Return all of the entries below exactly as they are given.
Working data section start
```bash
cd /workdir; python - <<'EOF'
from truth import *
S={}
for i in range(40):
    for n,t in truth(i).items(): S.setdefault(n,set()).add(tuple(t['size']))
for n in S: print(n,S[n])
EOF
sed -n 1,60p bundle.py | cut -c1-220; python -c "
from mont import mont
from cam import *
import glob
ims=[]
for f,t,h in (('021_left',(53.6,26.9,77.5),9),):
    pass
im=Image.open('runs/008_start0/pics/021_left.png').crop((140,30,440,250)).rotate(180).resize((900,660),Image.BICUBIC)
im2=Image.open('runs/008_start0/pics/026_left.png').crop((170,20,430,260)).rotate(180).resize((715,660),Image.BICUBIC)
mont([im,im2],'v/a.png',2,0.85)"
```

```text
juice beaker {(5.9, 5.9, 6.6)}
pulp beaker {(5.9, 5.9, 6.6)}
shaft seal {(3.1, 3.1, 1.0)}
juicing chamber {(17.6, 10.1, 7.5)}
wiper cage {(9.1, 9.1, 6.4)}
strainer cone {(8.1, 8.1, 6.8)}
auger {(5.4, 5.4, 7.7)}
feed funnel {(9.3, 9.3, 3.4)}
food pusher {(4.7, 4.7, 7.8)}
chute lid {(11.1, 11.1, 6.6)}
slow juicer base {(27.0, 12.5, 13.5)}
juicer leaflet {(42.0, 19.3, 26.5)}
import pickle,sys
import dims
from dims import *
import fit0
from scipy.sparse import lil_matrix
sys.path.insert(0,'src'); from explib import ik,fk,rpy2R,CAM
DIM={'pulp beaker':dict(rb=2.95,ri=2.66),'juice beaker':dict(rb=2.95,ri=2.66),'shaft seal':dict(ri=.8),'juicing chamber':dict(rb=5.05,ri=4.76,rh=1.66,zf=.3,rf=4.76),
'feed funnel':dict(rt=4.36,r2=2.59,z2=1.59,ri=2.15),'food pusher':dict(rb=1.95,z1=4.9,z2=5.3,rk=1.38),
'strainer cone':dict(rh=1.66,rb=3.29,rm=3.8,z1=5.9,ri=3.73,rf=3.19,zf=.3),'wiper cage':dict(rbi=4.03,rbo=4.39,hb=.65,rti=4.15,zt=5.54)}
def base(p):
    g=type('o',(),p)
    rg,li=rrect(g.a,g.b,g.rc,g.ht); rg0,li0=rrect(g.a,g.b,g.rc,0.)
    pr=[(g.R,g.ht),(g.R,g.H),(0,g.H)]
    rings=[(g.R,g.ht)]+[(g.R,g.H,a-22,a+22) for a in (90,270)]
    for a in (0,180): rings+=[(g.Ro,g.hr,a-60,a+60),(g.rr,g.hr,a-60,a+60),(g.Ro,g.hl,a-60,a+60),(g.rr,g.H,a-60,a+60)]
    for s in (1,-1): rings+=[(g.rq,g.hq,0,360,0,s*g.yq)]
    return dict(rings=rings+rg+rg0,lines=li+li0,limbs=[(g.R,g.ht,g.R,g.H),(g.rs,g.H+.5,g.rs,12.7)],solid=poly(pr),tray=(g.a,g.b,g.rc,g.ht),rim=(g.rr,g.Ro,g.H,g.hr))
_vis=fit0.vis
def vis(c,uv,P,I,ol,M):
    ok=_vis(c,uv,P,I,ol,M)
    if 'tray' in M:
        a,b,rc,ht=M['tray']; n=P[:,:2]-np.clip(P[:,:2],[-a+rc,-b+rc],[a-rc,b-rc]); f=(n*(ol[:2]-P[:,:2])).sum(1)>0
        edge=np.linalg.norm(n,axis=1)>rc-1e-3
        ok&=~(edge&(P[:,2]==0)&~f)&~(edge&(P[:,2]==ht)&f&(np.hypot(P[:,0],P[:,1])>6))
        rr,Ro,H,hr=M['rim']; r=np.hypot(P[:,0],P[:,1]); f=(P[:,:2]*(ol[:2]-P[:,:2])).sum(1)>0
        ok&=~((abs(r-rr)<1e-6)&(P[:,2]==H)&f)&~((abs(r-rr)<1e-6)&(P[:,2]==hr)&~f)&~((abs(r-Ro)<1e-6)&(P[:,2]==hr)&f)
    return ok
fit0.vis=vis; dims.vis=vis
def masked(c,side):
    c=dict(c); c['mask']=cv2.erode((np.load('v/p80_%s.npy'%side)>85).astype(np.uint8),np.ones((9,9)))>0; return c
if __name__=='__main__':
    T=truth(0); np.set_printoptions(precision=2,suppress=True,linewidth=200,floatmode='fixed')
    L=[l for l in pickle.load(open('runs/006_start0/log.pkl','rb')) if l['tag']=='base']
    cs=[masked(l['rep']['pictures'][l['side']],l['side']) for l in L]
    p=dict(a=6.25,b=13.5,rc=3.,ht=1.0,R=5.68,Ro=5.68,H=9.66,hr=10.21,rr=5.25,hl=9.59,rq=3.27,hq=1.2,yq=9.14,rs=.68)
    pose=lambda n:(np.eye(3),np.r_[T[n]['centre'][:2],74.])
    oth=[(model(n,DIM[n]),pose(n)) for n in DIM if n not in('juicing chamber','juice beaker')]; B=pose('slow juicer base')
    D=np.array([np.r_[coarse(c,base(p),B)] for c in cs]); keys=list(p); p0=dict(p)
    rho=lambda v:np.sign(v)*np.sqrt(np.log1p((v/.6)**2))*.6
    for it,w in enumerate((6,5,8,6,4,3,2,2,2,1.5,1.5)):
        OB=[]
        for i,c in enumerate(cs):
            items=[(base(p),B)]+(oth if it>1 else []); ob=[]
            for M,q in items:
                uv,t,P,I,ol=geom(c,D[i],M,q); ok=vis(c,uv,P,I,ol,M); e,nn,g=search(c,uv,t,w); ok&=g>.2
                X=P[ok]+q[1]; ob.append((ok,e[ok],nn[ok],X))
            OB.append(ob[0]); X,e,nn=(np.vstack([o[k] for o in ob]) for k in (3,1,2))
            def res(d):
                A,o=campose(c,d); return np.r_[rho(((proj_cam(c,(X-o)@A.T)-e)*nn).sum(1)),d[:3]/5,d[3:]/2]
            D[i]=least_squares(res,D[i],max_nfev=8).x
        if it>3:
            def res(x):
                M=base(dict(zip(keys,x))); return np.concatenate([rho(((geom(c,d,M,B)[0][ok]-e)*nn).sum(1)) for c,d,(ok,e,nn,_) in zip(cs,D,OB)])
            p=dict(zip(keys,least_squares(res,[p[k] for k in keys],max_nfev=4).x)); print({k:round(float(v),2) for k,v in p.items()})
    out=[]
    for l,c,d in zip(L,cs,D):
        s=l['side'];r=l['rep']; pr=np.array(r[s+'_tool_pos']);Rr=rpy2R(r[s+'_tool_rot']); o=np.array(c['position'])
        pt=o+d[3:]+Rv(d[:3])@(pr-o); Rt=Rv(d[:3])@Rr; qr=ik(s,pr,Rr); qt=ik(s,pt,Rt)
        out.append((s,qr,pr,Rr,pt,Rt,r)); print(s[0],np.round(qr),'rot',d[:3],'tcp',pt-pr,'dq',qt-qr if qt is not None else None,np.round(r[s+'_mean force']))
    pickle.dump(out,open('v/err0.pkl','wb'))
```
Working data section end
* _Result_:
```bash
cd /workdir; python - <<'EOF'
from truth import *
S={}
for i in range(40):
    for n,t in truth(i).items(): S.setdefault(n,set()).add(tuple(t['size']))
for n in S: print(n,S[n])
EOF
sed -n 1,60p bundle.py | cut -c1-220; python -c "
from mont import mont
from cam import *
import glob
ims=[]
for f,t,h in (('021_left',(53.6,26.9,77.5),9),):
    pass
im=Image.open('runs/008_start0/pics/021_left.png').crop((140,30,440,250)).rotate(180).resize((900,660),Image.BICUBIC)
im2=Image.open('runs/008_start0/pics/026_left.png').crop((170,20,430,260)).rotate(180).resize((715,660),Image.BICUBIC)
mont([im,im2],'v/a.png',2,0.85)"
```

```text
juice beaker {(5.9, 5.9, 6.6)}
pulp beaker {(5.9, 5.9, 6.6)}
shaft seal {(3.1, 3.1, 1.0)}
juicing chamber {(17.6, 10.1, 7.5)}
wiper cage {(9.1, 9.1, 6.4)}
strainer cone {(8.1, 8.1, 6.8)}
auger {(5.4, 5.4, 7.7)}
feed funnel {(9.3, 9.3, 3.4)}
food pusher {(4.7, 4.7, 7.8)}
chute lid {(11.1, 11.1, 6.6)}
slow juicer base {(27.0, 12.5, 13.5)}
juicer leaflet {(42.0, 19.3, 26.5)}
import pickle,sys
import dims
from dims import *
import fit0
from scipy.sparse import lil_matrix
sys.path.insert(0,'src'); from explib import ik,fk,rpy2R,CAM
DIM={'pulp beaker':dict(rb=2.95,ri=2.66),'juice beaker':dict(rb=2.95,ri=2.66),'shaft seal':dict(ri=.8),'juicing chamber':dict(rb=5.05,ri=4.76,rh=1.66,zf=.3,rf=4.76),
'feed funnel':dict(rt=4.36,r2=2.59,z2=1.59,ri=2.15),'food pusher':dict(rb=1.95,z1=4.9,z2=5.3,rk=1.38),
'strainer cone':dict(rh=1.66,rb=3.29,rm=3.8,z1=5.9,ri=3.73,rf=3.19,zf=.3),'wiper cage':dict(rbi=4.03,rbo=4.39,hb=.65,rti=4.15,zt=5.54)}
def base(p):
    g=type('o',(),p)
    rg,li=rrect(g.a,g.b,g.rc,g.ht); rg0,li0=rrect(g.a,g.b,g.rc,0.)
    pr=[(g.R,g.ht),(g.R,g.H),(0,g.H)]
    rings=[(g.R,g.ht)]+[(g.R,g.H,a-22,a+22) for a in (90,270)]
    for a in (0,180): rings+=[(g.Ro,g.hr,a-60,a+60),(g.rr,g.hr,a-60,a+60),(g.Ro,g.hl,a-60,a+60),(g.rr,g.H,a-60,a+60)]
    for s in (1,-1): rings+=[(g.rq,g.hq,0,360,0,s*g.yq)]
    return dict(rings=rings+rg+rg0,lines=li+li0,limbs=[(g.R,g.ht,g.R,g.H),(g.rs,g.H+.5,g.rs,12.7)],solid=poly(pr),tray=(g.a,g.b,g.rc,g.ht),rim=(g.rr,g.Ro,g.H,g.hr))
_vis=fit0.vis
def vis(c,uv,P,I,ol,M):
    ok=_vis(c,uv,P,I,ol,M)
    if 'tray' in M:
        a,b,rc,ht=M['tray']; n=P[:,:2]-np.clip(P[:,:2],[-a+rc,-b+rc],[a-rc,b-rc]); f=(n*(ol[:2]-P[:,:2])).sum(1)>0
        edge=np.linalg.norm(n,axis=1)>rc-1e-3
        ok&=~(edge&(P[:,2]==0)&~f)&~(edge&(P[:,2]==ht)&f&(np.hypot(P[:,0],P[:,1])>6))
        rr,Ro,H,hr=M['rim']; r=np.hypot(P[:,0],P[:,1]); f=(P[:,:2]*(ol[:2]-P[:,:2])).sum(1)>0
        ok&=~((abs(r-rr)<1e-6)&(P[:,2]==H)&f)&~((abs(r-rr)<1e-6)&(P[:,2]==hr)&~f)&~((abs(r-Ro)<1e-6)&(P[:,2]==hr)&f)
    return ok
fit0.vis=vis; dims.vis=vis
def masked(c,side):
    c=dict(c); c['mask']=cv2.erode((np.load('v/p80_%s.npy'%side)>85).astype(np.uint8),np.ones((9,9)))>0; return c
if __name__=='__main__':
    T=truth(0); np.set_printoptions(precision=2,suppress=True,linewidth=200,floatmode='fixed')
    L=[l for l in pickle.load(open('runs/006_start0/log.pkl','rb')) if l['tag']=='base']
    cs=[masked(l['rep']['pictures'][l['side']],l['side']) for l in L]
    p=dict(a=6.25,b=13.5,rc=3.,ht=1.0,R=5.68,Ro=5.68,H=9.66,hr=10.21,rr=5.25,hl=9.59,rq=3.27,hq=1.2,yq=9.14,rs=.68)
    pose=lambda n:(np.eye(3),np.r_[T[n]['centre'][:2],74.])
    oth=[(model(n,DIM[n]),pose(n)) for n in DIM if n not in('juicing chamber','juice beaker')]; B=pose('slow juicer base')
    D=np.array([np.r_[coarse(c,base(p),B)] for c in cs]); keys=list(p); p0=dict(p)
    rho=lambda v:np.sign(v)*np.sqrt(np.log1p((v/.6)**2))*.6
    for it,w in enumerate((6,5,8,6,4,3,2,2,2,1.5,1.5)):
        OB=[]
        for i,c in enumerate(cs):
            items=[(base(p),B)]+(oth if it>1 else []); ob=[]
            for M,q in items:
                uv,t,P,I,ol=geom(c,D[i],M,q); ok=vis(c,uv,P,I,ol,M); e,nn,g=search(c,uv,t,w); ok&=g>.2
                X=P[ok]+q[1]; ob.append((ok,e[ok],nn[ok],X))
            OB.append(ob[0]); X,e,nn=(np.vstack([o[k] for o in ob]) for k in (3,1,2))
            def res(d):
                A,o=campose(c,d); return np.r_[rho(((proj_cam(c,(X-o)@A.T)-e)*nn).sum(1)),d[:3]/5,d[3:]/2]
            D[i]=least_squares(res,D[i],max_nfev=8).x
        if it>3:
            def res(x):
                M=base(dict(zip(keys,x))); return np.concatenate([rho(((geom(c,d,M,B)[0][ok]-e)*nn).sum(1)) for c,d,(ok,e,nn,_) in zip(cs,D,OB)])
            p=dict(zip(keys,least_squares(res,[p[k] for k in keys],max_nfev=4).x)); print({k:round(float(v),2) for k,v in p.items()})
    out=[]
    for l,c,d in zip(L,cs,D):
        s=l['side'];r=l['rep']; pr=np.array(r[s+'_tool_pos']);Rr=rpy2R(r[s+'_tool_rot']); o=np.array(c['position'])
        pt=o+d[3:]+Rv(d[:3])@(pr-o); Rt=Rv(d[:3])@Rr; qr=ik(s,pr,Rr); qt=ik(s,pt,Rt)
        out.append((s,qr,pr,Rr,pt,Rt,r)); print(s[0],np.round(qr),'rot',d[:3],'tcp',pt-pr,'dq',qt-qr if qt is not None else None,np.round(r[s+'_mean force']))
    pickle.dump(out,open('v/err0.pkl','wb'))
```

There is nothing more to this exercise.